Kikuchi Daniel S, Kwapong Yaa A, Schär Michael, Weiss Robert G, Sun Kevin, Brown Todd T, Piggott Damani A, Minhas Anum S, Gerstenblith Gary, Soleimani-Fard Alborz, Leucker Thorsten M, Hays Allison G
Internal Medicine, Department of Medicine Johns Hopkins University School of Medicine Baltimore MD USA.
The Ciccarone Center for the Prevention of Cardiovascular Diseases Johns Hopkins University School of Medicine Baltimore MD USA.
J Am Heart Assoc. 2024 Dec 3;13(23):e035975. doi: 10.1161/JAHA.124.035975. Epub 2024 Nov 22.
HIV-associated cardiovascular disease (CVD) is increasing in prevalence. The mechanisms underlying the heightened cardiovascular risk faced by people with HIV (PWH), however, remain poorly defined. Recent studies indicate an important role of lipoprotein(a) (Lp[a]) in predicting CVD risk in the general population, but little is known regarding its role in HIV-associated CVD. Thus, we sought to evaluate whether Lp(a) is elevated in PWH and if it is associated with impaired coronary endothelial function (CEF), a known mediator of CVD in PWH.
In this cross-sectional study, cardiac magnetic resonance imaging with isometric handgrip exercise, an endothelial dependent stressor, was performed to assess CEF in 65 PWH and 52 controls without HIV. Percent changes in coronary cross-sectional area and coronary blood flow from rest to stress were used to quantify CEF. Lp(a) levels were assessed by immunoturbidimetric assay at the time of magnetic resonance imaging. Lp(a) levels were higher in PWH compared with controls (78 nmol/L [39-137 nmol/L] versus 45.5 nmol/L [18-102.5 nmol/L], <0.01). Both percent change in coronary cross-sectional area (0.38% [-6.1% to 5.4%] versus 7.43% [2.4%-11.2%], <0.0005) and coronary blood flow (9.1% [-1.3% to 23.1%] versus 24.1% [3.3%-39.8%], <0.05) were lower in PWH compared with controls.
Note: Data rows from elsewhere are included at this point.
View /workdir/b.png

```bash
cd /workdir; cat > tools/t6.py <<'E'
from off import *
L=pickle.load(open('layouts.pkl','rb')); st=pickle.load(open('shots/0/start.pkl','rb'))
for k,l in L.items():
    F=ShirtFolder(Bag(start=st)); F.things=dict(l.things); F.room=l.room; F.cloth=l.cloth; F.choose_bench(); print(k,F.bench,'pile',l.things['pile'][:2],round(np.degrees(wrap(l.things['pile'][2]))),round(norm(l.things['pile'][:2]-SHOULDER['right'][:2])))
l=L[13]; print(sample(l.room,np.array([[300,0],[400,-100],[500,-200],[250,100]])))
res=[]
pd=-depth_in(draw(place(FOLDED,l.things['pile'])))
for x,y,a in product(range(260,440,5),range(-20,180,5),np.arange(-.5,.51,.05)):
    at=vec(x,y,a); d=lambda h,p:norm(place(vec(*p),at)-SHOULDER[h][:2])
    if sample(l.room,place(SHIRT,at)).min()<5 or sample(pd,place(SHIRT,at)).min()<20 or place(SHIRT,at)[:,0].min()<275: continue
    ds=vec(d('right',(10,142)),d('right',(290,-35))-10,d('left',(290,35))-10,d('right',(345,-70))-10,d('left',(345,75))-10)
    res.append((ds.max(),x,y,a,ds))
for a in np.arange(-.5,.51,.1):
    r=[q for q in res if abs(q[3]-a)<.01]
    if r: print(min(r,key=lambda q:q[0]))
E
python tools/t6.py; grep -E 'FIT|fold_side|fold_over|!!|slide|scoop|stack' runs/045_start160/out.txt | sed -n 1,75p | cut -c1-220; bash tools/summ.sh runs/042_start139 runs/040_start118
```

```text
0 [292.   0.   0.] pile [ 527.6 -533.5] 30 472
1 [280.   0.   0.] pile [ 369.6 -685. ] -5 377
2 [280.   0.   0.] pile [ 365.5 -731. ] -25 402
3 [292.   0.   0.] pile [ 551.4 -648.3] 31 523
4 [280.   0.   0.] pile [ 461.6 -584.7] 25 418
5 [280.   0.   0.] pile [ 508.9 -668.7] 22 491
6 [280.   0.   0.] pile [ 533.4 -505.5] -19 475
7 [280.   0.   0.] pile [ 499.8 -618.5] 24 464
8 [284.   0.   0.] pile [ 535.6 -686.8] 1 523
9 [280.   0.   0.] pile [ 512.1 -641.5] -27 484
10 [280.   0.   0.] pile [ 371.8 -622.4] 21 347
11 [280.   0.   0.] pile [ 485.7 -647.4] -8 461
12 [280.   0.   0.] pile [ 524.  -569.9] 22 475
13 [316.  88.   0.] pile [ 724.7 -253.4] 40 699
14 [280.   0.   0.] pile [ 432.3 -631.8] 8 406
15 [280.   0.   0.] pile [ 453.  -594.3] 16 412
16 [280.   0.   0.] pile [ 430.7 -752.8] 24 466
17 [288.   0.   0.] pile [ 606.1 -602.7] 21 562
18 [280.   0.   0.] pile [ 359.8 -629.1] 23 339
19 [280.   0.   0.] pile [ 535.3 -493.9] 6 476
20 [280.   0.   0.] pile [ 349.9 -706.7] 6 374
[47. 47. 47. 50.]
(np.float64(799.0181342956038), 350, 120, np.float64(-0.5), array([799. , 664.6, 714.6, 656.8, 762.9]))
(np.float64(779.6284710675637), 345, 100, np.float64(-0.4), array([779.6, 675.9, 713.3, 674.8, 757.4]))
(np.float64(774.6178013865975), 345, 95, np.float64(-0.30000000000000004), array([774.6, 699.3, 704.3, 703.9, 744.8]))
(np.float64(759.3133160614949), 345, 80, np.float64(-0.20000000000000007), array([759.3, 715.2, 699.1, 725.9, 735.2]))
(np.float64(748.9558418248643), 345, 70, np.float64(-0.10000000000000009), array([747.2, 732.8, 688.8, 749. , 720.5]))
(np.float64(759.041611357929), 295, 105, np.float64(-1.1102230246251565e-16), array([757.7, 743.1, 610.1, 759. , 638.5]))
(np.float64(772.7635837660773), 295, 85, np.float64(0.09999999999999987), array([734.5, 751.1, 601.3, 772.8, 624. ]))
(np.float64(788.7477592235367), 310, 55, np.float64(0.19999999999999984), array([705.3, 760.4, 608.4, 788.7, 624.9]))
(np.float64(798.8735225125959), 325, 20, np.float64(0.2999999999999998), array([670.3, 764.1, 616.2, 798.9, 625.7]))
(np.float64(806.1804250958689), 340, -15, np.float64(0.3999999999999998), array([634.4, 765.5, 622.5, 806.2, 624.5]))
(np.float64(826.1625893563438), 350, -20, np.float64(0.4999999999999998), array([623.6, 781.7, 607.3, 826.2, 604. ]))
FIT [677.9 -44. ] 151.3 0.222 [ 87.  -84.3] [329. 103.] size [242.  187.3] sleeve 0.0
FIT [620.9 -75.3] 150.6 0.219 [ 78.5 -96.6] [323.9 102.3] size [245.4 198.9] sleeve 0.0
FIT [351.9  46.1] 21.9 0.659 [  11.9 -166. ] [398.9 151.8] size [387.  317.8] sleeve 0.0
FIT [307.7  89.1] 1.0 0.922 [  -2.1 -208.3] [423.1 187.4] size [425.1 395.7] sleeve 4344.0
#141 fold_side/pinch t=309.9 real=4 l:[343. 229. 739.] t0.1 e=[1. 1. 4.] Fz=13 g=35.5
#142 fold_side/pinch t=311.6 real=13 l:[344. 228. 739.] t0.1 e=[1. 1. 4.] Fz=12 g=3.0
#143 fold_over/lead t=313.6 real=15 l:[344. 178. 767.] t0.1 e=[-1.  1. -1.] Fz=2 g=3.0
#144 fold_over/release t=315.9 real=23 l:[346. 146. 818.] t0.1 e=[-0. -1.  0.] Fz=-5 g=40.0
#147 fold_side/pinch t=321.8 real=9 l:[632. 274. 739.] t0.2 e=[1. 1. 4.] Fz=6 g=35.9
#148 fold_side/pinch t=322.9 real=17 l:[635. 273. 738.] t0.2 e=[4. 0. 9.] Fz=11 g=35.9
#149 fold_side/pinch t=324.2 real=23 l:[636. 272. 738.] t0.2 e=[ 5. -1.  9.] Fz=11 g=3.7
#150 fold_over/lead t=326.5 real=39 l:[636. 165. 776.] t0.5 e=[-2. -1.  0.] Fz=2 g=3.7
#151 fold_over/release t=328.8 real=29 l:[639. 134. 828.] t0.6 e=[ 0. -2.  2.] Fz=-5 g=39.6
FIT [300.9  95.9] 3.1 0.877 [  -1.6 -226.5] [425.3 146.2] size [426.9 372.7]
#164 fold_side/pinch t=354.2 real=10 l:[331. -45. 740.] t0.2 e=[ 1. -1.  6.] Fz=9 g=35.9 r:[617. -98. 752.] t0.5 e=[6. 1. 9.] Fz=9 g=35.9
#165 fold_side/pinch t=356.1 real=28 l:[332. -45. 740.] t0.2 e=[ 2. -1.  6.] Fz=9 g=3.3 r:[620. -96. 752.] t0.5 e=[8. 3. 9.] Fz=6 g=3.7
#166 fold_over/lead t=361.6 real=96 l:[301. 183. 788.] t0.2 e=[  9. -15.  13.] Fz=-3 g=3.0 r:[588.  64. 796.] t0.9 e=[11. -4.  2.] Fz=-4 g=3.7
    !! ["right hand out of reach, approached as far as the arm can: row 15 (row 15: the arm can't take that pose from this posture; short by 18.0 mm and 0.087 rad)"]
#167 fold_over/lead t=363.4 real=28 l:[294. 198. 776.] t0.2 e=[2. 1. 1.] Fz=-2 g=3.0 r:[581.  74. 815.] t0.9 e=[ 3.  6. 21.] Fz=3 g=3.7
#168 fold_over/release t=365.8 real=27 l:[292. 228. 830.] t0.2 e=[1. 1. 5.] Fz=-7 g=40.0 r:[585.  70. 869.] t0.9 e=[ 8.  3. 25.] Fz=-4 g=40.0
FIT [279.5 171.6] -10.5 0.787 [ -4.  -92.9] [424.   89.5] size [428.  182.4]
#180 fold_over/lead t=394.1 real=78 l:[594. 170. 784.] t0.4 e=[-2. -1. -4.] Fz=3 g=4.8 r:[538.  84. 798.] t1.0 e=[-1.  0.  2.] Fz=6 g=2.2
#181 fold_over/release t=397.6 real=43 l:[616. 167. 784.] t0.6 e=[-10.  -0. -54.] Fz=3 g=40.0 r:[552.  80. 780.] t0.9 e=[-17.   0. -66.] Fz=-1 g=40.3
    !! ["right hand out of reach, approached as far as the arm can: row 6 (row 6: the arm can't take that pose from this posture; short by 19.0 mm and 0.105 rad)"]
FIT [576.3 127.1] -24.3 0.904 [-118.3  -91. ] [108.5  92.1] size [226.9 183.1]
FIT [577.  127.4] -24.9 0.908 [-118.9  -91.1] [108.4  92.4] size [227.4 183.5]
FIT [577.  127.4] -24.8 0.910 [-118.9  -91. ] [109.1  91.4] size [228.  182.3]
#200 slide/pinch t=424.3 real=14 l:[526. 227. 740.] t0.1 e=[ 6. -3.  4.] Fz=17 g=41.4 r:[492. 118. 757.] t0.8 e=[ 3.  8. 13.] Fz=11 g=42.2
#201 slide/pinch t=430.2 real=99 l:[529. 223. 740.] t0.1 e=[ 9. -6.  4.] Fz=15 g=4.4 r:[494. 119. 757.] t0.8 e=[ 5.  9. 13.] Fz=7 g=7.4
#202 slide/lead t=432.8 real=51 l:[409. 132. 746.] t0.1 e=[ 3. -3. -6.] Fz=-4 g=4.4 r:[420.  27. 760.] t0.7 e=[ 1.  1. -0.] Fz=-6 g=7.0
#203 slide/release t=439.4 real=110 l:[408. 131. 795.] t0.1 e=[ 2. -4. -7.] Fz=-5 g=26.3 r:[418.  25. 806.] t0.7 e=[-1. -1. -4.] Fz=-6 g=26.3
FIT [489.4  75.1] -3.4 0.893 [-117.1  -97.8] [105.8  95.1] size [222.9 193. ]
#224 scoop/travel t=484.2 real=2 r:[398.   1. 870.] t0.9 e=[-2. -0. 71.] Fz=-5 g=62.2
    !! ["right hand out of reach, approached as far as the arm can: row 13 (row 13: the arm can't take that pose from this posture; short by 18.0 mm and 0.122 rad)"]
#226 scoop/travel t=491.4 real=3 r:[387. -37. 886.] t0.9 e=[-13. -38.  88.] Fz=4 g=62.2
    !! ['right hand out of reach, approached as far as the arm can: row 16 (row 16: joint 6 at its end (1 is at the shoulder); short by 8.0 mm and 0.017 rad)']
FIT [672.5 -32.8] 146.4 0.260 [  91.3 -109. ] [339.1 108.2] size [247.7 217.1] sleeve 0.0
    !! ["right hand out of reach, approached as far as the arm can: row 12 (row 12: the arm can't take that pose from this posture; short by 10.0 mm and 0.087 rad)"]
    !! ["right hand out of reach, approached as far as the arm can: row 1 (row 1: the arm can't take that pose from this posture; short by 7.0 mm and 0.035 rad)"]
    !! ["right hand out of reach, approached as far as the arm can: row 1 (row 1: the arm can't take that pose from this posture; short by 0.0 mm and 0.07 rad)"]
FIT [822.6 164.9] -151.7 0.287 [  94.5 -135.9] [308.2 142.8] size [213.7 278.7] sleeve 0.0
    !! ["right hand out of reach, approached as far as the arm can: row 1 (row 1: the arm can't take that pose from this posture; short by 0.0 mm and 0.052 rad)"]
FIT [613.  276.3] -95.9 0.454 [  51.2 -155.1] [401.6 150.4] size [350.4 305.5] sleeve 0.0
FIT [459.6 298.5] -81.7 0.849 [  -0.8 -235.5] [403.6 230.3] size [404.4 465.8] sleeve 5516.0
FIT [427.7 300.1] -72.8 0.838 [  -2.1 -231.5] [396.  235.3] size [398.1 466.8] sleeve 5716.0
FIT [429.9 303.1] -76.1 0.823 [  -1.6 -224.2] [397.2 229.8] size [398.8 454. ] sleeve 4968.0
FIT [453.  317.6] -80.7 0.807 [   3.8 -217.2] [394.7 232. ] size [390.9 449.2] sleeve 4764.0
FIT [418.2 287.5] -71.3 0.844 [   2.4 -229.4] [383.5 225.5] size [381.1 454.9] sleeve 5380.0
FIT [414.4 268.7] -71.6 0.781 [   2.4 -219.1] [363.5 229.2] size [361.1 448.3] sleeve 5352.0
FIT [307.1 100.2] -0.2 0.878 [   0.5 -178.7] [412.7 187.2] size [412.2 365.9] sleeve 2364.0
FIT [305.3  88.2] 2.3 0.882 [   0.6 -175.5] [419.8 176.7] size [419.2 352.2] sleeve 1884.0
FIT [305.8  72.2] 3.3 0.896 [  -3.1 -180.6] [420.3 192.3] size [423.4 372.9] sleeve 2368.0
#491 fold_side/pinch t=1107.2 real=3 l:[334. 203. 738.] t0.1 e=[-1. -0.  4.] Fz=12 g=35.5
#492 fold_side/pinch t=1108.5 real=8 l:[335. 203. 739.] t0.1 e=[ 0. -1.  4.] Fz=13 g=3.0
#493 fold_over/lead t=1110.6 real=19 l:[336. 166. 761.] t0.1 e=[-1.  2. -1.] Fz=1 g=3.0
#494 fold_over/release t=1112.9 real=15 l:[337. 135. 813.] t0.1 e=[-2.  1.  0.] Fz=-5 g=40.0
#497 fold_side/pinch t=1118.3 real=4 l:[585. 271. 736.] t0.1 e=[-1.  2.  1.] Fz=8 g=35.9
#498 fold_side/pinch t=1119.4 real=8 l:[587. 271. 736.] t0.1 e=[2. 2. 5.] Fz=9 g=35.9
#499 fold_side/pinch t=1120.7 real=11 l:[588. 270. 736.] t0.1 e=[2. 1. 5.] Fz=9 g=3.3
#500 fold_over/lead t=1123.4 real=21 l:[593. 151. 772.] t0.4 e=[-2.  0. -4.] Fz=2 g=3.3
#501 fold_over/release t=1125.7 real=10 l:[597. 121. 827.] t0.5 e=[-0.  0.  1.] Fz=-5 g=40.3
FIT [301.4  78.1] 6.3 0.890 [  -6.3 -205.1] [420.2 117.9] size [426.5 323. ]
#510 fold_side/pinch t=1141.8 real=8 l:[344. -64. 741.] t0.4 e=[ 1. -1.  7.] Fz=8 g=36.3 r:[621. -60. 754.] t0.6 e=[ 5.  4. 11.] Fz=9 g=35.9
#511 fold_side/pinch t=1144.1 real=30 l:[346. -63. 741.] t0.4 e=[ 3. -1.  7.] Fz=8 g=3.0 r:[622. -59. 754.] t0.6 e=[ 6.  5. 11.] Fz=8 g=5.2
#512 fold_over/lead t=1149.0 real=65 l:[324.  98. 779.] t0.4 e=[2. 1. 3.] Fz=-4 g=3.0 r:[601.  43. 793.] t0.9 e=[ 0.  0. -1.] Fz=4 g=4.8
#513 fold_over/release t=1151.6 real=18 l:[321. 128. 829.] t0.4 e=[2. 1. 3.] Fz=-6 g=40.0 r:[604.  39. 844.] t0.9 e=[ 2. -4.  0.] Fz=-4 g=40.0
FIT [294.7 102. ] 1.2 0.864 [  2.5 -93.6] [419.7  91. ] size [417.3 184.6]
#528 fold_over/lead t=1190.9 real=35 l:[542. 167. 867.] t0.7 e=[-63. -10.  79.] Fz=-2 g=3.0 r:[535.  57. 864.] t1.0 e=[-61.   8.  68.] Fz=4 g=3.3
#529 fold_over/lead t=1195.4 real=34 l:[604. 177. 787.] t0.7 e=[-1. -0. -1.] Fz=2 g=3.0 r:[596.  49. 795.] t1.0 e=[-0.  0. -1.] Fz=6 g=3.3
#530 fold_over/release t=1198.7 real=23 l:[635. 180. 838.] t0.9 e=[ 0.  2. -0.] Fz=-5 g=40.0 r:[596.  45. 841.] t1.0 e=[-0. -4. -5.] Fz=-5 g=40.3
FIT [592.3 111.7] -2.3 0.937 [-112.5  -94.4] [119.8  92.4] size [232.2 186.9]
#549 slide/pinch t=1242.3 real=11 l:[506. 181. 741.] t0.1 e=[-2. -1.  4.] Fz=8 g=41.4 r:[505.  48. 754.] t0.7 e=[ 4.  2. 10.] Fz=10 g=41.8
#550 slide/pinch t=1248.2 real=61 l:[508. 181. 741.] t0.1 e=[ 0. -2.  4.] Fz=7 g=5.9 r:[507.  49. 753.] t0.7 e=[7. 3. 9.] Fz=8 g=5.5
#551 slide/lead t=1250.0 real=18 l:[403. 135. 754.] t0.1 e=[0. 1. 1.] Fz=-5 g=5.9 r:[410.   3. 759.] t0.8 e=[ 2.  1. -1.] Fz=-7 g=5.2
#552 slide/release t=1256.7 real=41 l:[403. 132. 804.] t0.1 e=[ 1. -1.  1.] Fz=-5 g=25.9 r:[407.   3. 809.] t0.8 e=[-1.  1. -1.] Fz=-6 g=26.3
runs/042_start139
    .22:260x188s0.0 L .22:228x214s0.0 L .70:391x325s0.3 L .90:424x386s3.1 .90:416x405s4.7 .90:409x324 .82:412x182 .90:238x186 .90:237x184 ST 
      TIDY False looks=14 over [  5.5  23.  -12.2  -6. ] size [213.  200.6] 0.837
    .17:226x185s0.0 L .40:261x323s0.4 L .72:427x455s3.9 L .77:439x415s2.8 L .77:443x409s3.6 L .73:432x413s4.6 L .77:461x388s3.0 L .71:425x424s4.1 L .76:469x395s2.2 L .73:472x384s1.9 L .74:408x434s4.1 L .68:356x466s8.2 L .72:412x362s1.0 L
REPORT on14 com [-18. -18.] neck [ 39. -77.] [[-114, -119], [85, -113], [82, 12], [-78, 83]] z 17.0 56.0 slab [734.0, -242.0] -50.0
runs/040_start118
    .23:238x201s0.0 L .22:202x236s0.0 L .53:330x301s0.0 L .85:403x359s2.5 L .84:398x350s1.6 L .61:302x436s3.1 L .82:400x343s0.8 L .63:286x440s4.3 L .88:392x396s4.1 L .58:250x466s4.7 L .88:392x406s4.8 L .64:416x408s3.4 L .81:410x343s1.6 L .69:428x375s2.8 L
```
In PWH, Lp(a) was inversely associated with percent change in coronary cross-sectional area (β=-6.18±1.01%/nmol/L, <0.001) but not with percent change in coronary blood flow even after adjustment for confounding risk factors. No association between Lp(a) and measures of CEF was observed in individuals without HIV.
Lp(a) concentrations are elevated in PWH and inversely related to CEF in PWH.
与HIV相关的心血管疾病(CVD)患病率正在上升。然而,HIV感染者(PWH)面临心血管疾病风险增加的潜在机制仍未明确。最近的研究表明脂蛋白(a)(Lp[a])在预测普通人群CVD风险中起重要作用,但对于其在与HIV相关的CVD中的作用知之甚少。因此,我们试图评估PWH的Lp(a)水平是否升高,以及它是否与冠状动脉内皮功能(CEF)受损有关,CEF是PWH中已知的CVD介质。
在这项横断面研究中,对65名PWH和52名无HIV的对照者进行了心脏磁共振成像检查,并进行等长握力运动(一种内皮依赖性应激源)以评估CEF。从静息状态到应激状态冠状动脉横截面积和冠状动脉血流的百分比变化用于量化CEF。在磁共振成像时通过免疫比浊法评估Lp(a)水平。与对照组相比,PWH的Lp(a)水平更高(78 nmol/L [39 - 137 nmol/L] 对 45.5 nmol/L [18 - 102.5 nmol/L],<0.01)。与对照组相比,PWH的冠状动脉横截面积百分比变化(0.38% [-6.1% 至 5.4%] 对 7.43% [2.4% - 11.2%],<0.0005)和冠状动脉血流百分比变化(9.1% [-1.3% 至 23.1%] 对 24.1% [3.3% - 39.8%],<0.05)均较低。在PWH中,Lp(a)与冠状动脉横截面积百分比变化呈负相关(β = -6.18 ± 1.01%/nmol/L,<0.001),但即使在调整混杂风险因素后,与冠状动脉血流百分比变化也无相关性。在无HIV的个体中未观察到Lp(a)与CEF测量值之间的关联。
PWH的Lp(a)浓度升高,且与PWH的CEF呈负相关。